Ecobiz.asia – Menteri Kehutanan Raja Juli Antoni menegaskan komitmen Pemerintah Indonesia di bawah kepemimpinan Presiden Prabowo Subianto terhadap pengelolaan hutan lestari dalam Sidang ke-21 United Nations Forum on Forests (UNFF21) di Markas Besar PBB, New York, Amerika Serikat, Senin (11/5) waktu setempat.
Indonesia mendapat kesempatan pertama untuk menyampaikan pandangan negara dalam forum tersebut.

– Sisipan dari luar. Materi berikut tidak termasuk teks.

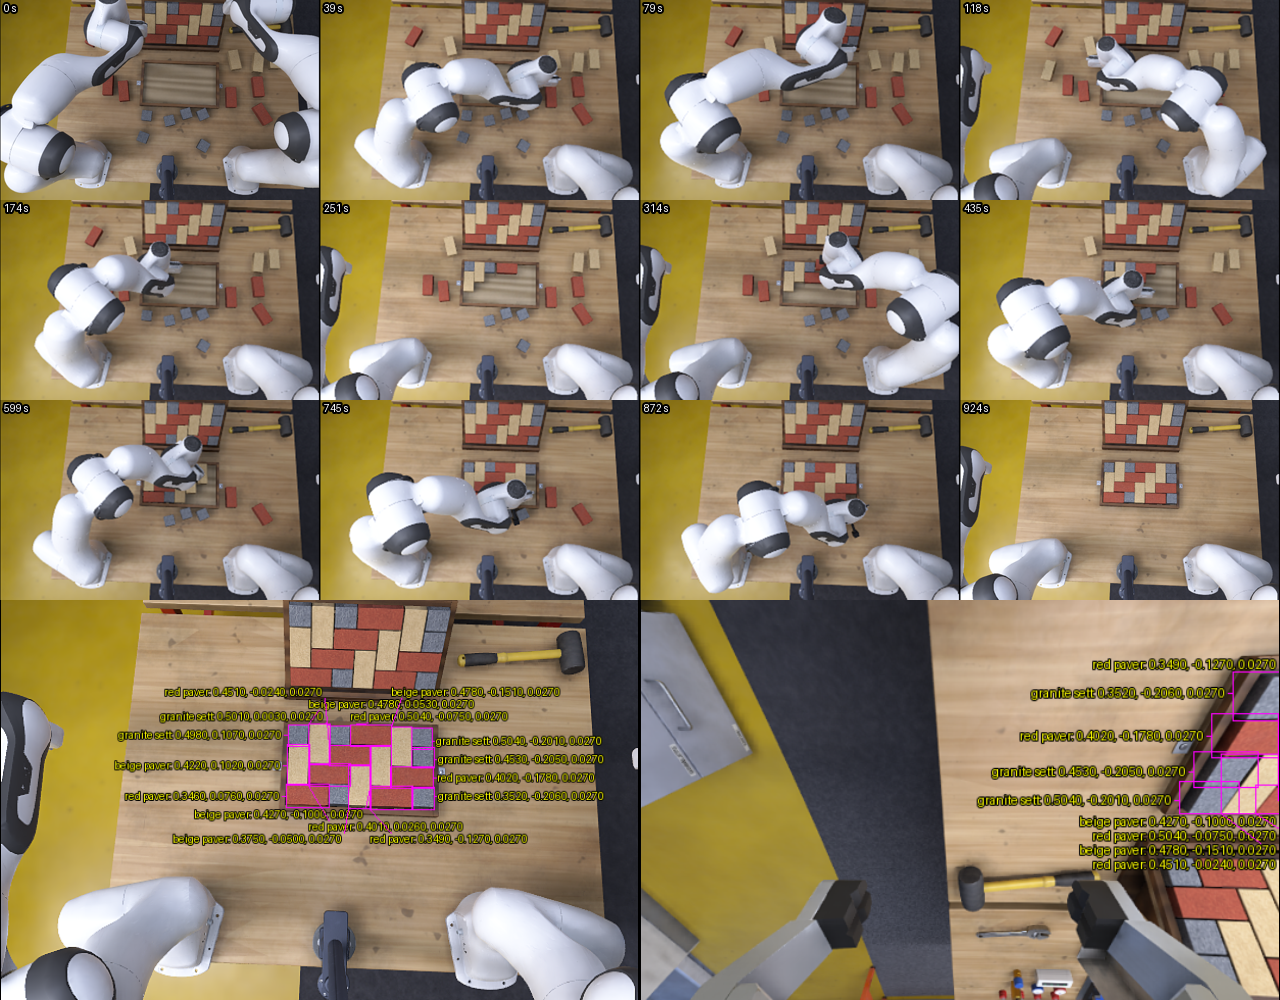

Di hadapan delegasi berbagai negara, Menhut menyatakan pengelolaan hutan lestari menjadi bagian integral dari agenda nasional Indonesia, mulai dari aksi mitigasi perubahan iklim, konservasi keanekaragaman hayati, hingga penguatan ketahanan ekonomi dan pembangunan berkelanjutan.
“Di bawah arahan Presiden Prabowo Subianto, Indonesia terus memperkuat tata kelola hutan sebagai bagian tak terpisahkan dari aksi iklim global. Hutan bukan sekadar sumber daya, melainkan fondasi bagi keberlanjutan masa depan generasi kita dan ketahanan ekonomi bangsa,” ujar Raja Juli Antoni.
Menurut Menhut, partisipasi Indonesia dalam UNFF21 menjadi momentum penting untuk menunjukkan capaian Indonesia dalam mempertahankan tutupan hutan nasional sekaligus mempromosikan tata kelola hutan yang inklusif dan akuntabel di tingkat internasional.
Ia juga menekankan bahwa perlindungan ekosistem hutan dilakukan sejalan dengan upaya meningkatkan kesejahteraan masyarakat di sekitar kawasan hutan.
Direktur Jenderal Pengelolaan Hutan Lestari Kementerian Kehutanan, Laksmi Wijayanti, mengatakan kehadiran Indonesia dalam sidang tersebut menegaskan posisi strategis Indonesia sebagai salah satu negara pemilik hutan tropis terbesar di dunia.
“Kehadiran Menteri Kehutanan di New York menegaskan posisi strategis Indonesia sebagai salah satu negara pemilik hutan tropis terbesar yang secara konsisten berada di barisan terdepan dalam solusi perubahan iklim berbasis alam,” kata Laksmi.
Dalam rangkaian sidang yang sama, Menhut juga menyampaikan capaian Indonesia dalam pengendalian kebakaran hutan dan lahan (karhutla). Menurut dia, Indonesia berhasil menurunkan luas karhutla hingga 86 persen dalam satu dekade terakhir melalui penguatan sistem pencegahan, peringatan dini, penegakan hukum, serta pendekatan berbasis masyarakat.
Menhut mengatakan tren penurunan tersebut berlanjut pada periode 2024–2025 seiring penguatan pemantauan hotspot dan respons cepat pemadaman di lapangan.
Meski demikian, pemerintah mewaspadai potensi musim kemarau panjang tahun ini akibat fenomena El Nino dengan intensitas rendah hingga moderat yang diperkirakan terjadi pada Juni 2026.
“Tahun ini kita harus jauh lebih hati-hati. Adanya potensi kemarau yang lebih panjang akibat El Nino menuntut kewaspadaan tinggi dari kita semua. Saya meminta seluruh jajaran dan mitra terkait untuk tidak lengah dan terus meningkatkan patroli serta pemantauan di wilayah-wilayah rawan,” ujar Menhut.
Ia menambahkan pengendalian karhutla membutuhkan kolaborasi seluruh pihak, mulai dari pemerintah, masyarakat, aparat penegak hukum, hingga pemangku kepentingan lainnya.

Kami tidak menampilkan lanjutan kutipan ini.